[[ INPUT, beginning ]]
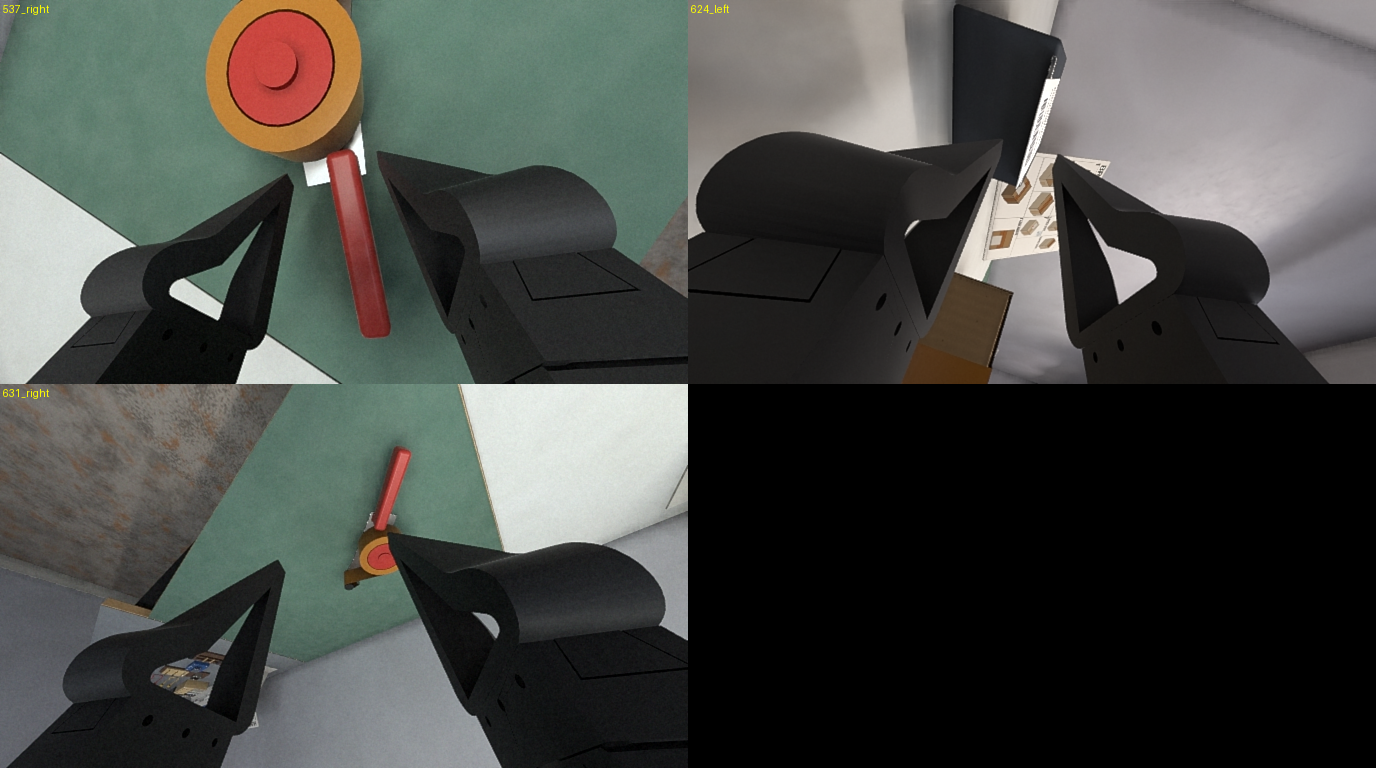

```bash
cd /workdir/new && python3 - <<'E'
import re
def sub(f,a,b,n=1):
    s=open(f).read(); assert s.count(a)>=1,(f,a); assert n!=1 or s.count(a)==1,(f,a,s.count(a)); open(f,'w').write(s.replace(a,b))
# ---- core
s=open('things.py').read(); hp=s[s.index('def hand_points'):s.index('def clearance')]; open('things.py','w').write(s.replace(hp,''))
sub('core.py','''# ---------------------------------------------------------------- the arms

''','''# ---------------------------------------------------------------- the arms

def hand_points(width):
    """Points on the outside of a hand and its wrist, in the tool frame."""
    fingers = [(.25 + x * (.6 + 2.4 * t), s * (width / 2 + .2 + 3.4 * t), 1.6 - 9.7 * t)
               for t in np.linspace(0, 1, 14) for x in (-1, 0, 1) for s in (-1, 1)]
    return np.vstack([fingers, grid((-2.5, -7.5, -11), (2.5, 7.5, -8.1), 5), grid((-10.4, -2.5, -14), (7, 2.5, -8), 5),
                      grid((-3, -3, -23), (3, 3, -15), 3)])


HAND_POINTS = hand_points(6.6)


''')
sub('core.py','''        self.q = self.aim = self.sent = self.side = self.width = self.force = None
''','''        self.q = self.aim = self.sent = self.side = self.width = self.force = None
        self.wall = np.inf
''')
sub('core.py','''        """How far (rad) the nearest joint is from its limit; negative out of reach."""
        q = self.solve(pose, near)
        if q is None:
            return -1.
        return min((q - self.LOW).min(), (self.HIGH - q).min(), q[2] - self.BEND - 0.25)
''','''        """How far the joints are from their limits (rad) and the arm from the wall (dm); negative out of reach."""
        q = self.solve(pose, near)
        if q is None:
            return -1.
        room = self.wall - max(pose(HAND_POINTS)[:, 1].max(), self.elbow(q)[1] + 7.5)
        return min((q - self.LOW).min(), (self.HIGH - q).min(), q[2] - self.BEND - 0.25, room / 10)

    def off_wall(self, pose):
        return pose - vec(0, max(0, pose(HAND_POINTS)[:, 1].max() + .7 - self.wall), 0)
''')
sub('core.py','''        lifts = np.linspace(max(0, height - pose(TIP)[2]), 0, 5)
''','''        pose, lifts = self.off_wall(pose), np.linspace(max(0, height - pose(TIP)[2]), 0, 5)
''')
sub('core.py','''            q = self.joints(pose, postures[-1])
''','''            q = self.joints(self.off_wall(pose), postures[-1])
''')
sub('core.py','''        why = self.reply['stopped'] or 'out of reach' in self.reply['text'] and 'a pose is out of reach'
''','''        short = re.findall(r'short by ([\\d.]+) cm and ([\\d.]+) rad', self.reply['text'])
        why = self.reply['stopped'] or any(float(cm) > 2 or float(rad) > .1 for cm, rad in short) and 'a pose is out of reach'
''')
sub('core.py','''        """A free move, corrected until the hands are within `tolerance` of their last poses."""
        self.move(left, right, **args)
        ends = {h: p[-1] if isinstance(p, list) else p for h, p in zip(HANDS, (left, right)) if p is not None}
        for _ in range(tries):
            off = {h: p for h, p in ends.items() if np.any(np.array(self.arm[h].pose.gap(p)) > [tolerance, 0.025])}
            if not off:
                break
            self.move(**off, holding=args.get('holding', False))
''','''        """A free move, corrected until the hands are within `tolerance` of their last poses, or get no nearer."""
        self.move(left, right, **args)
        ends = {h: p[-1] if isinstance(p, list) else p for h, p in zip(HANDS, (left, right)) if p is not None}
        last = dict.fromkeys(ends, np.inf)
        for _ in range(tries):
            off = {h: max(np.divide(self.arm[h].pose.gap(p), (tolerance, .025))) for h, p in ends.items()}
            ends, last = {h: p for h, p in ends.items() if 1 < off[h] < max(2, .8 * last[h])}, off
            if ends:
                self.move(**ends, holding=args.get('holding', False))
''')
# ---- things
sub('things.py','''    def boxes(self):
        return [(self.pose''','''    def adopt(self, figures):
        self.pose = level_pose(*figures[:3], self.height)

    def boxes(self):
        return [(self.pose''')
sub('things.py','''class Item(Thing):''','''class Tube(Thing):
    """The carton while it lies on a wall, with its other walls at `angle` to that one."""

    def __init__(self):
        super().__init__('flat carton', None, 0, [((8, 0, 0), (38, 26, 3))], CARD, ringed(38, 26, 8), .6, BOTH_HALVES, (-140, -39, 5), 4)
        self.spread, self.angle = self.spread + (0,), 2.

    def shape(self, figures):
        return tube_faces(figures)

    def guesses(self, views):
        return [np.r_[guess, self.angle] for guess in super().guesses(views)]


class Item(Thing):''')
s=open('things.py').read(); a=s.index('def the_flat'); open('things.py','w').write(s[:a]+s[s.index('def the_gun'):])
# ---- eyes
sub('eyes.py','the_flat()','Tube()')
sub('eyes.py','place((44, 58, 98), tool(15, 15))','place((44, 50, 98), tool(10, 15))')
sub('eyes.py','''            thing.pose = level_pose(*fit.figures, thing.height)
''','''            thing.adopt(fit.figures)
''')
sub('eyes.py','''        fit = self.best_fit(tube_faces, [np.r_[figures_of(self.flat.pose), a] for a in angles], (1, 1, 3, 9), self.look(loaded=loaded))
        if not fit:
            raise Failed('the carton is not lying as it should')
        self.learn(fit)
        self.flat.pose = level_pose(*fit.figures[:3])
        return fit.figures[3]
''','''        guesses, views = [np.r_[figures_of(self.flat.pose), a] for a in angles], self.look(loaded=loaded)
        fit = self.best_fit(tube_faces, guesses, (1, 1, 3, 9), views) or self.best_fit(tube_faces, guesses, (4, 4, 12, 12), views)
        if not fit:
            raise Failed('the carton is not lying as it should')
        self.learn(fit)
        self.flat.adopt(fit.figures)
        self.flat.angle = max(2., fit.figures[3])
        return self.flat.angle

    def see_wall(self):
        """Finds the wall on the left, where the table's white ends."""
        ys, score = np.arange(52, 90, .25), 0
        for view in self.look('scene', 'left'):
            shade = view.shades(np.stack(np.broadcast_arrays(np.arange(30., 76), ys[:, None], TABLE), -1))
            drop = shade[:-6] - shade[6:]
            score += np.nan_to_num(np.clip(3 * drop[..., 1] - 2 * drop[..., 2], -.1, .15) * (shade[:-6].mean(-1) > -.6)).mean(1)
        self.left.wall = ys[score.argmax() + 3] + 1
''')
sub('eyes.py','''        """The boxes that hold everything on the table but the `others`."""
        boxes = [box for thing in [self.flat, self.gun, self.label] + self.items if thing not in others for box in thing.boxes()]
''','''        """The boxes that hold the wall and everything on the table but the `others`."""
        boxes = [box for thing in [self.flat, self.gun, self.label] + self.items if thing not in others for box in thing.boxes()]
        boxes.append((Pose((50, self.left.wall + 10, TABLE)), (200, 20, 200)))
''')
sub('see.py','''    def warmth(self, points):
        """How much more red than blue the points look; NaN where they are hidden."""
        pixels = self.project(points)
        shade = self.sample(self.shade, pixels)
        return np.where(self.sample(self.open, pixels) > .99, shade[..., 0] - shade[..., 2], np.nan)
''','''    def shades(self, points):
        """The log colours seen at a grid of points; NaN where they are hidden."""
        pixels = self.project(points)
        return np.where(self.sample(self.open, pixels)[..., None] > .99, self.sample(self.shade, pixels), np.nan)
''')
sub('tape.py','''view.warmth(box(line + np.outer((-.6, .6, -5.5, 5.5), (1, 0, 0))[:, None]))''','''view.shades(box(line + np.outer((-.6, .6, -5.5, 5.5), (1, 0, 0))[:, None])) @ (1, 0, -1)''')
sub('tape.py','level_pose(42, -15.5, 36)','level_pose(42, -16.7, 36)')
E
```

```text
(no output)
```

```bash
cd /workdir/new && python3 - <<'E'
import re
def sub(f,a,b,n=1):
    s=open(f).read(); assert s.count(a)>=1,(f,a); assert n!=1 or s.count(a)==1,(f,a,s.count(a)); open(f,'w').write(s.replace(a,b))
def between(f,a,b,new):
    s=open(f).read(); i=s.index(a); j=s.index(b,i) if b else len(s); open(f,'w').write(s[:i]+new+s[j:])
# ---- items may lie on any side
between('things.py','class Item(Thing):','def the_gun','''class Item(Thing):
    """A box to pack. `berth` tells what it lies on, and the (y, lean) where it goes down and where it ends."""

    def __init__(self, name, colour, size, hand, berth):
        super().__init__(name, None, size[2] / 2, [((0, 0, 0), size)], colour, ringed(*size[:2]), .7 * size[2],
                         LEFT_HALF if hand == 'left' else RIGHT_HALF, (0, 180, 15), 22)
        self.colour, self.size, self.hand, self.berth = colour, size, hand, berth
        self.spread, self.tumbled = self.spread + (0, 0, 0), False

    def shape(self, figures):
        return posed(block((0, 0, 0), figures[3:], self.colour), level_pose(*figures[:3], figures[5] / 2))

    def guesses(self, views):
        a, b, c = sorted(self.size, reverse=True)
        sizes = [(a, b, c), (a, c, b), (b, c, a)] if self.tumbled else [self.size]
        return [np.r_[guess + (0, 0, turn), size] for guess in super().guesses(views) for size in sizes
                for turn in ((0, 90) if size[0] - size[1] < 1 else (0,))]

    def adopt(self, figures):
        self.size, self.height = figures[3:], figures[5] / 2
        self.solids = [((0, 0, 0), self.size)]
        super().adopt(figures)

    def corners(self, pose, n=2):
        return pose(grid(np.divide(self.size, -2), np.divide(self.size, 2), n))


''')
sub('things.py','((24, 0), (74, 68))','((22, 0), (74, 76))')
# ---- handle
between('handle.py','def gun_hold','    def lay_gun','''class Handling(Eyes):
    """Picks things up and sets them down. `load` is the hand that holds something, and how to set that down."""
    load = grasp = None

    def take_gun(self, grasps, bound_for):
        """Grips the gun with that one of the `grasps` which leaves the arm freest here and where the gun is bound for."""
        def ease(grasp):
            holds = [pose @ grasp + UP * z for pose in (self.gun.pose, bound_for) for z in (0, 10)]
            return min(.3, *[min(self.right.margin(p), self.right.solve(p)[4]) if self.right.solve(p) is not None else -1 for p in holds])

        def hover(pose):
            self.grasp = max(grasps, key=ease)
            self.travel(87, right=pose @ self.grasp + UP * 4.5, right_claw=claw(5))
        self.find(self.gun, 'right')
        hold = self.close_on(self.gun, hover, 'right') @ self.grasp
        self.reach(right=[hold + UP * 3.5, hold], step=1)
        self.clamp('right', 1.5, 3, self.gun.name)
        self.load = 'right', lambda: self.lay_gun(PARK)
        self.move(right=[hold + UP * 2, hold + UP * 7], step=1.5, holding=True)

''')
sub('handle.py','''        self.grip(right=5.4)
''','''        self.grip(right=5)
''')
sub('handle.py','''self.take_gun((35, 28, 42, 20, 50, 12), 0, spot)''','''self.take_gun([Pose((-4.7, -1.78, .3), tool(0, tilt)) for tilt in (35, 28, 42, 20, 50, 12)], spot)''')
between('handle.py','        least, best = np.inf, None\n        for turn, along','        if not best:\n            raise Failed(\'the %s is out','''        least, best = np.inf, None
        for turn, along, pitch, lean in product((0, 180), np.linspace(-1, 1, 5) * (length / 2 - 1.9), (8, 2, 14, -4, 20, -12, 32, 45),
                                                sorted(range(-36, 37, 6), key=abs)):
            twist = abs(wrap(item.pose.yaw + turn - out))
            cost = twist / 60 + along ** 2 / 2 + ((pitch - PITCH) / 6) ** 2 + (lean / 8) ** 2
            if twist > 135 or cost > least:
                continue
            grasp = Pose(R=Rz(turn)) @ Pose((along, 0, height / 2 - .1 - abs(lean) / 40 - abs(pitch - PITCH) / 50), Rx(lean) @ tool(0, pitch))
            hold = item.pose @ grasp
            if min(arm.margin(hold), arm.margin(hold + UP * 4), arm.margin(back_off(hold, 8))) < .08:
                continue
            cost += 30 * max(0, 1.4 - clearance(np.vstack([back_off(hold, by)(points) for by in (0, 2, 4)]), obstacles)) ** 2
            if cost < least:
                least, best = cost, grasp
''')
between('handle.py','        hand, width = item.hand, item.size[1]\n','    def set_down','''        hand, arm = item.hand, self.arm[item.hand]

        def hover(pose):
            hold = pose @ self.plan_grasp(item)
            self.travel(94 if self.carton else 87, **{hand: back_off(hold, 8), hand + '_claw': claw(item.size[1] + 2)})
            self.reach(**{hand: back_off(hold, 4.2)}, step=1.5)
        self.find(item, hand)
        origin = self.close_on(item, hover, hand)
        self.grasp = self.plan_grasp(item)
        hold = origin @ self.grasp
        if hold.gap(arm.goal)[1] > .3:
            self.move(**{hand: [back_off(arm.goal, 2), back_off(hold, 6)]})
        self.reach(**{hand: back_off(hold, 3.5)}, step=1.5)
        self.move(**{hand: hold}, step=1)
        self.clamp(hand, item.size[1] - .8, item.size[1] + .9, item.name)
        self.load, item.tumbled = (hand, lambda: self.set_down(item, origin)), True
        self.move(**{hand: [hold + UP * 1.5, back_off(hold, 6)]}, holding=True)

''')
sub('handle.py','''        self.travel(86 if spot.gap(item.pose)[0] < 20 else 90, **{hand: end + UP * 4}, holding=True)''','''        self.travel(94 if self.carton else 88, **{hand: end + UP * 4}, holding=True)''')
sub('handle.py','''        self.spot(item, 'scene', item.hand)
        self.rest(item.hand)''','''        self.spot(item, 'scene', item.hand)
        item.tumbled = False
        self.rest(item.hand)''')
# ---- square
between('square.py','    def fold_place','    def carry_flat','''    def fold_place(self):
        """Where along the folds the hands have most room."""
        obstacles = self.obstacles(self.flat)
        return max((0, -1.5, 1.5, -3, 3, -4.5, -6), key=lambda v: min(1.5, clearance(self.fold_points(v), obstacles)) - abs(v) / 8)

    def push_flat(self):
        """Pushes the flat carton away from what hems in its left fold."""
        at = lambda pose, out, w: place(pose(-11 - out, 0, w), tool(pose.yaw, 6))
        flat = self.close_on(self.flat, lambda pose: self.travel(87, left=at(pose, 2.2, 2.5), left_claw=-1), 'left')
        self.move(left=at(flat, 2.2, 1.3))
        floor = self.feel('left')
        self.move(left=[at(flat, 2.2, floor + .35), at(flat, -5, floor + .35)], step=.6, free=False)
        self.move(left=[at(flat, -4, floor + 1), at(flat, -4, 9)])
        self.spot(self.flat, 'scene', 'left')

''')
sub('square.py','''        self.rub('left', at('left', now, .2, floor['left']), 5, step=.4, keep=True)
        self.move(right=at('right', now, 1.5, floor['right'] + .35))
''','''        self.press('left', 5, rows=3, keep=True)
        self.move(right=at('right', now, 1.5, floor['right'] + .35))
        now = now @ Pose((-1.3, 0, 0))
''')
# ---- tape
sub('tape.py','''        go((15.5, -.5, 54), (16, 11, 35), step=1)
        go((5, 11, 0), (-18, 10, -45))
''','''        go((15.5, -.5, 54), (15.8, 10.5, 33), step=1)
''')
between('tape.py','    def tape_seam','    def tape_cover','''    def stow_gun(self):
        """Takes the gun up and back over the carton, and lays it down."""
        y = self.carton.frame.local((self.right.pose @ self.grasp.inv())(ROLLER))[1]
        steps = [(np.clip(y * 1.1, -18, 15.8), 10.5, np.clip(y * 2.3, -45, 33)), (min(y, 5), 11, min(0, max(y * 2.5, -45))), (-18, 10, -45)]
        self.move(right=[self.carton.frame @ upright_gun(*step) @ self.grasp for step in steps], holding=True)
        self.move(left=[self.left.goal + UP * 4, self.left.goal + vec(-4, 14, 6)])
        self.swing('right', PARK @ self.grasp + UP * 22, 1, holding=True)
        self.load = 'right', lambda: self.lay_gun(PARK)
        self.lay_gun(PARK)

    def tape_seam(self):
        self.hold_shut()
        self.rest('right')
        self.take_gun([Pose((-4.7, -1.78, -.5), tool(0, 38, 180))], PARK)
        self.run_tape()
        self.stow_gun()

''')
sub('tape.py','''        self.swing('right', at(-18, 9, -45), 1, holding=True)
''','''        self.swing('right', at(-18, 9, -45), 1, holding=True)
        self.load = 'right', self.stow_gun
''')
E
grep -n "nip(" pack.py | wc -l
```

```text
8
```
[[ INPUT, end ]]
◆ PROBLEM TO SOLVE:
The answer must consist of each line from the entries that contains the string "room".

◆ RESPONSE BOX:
        room = self.wall - max(pose(HAND_POINTS)[:, 1].max(), self.elbow(q)[1] + 7.5)
        return min((q - self.LOW).min(), (self.HIGH - q).min(), q[2] - self.BEND - 0.25, room / 10)
        """Where along the folds the hands have most room."""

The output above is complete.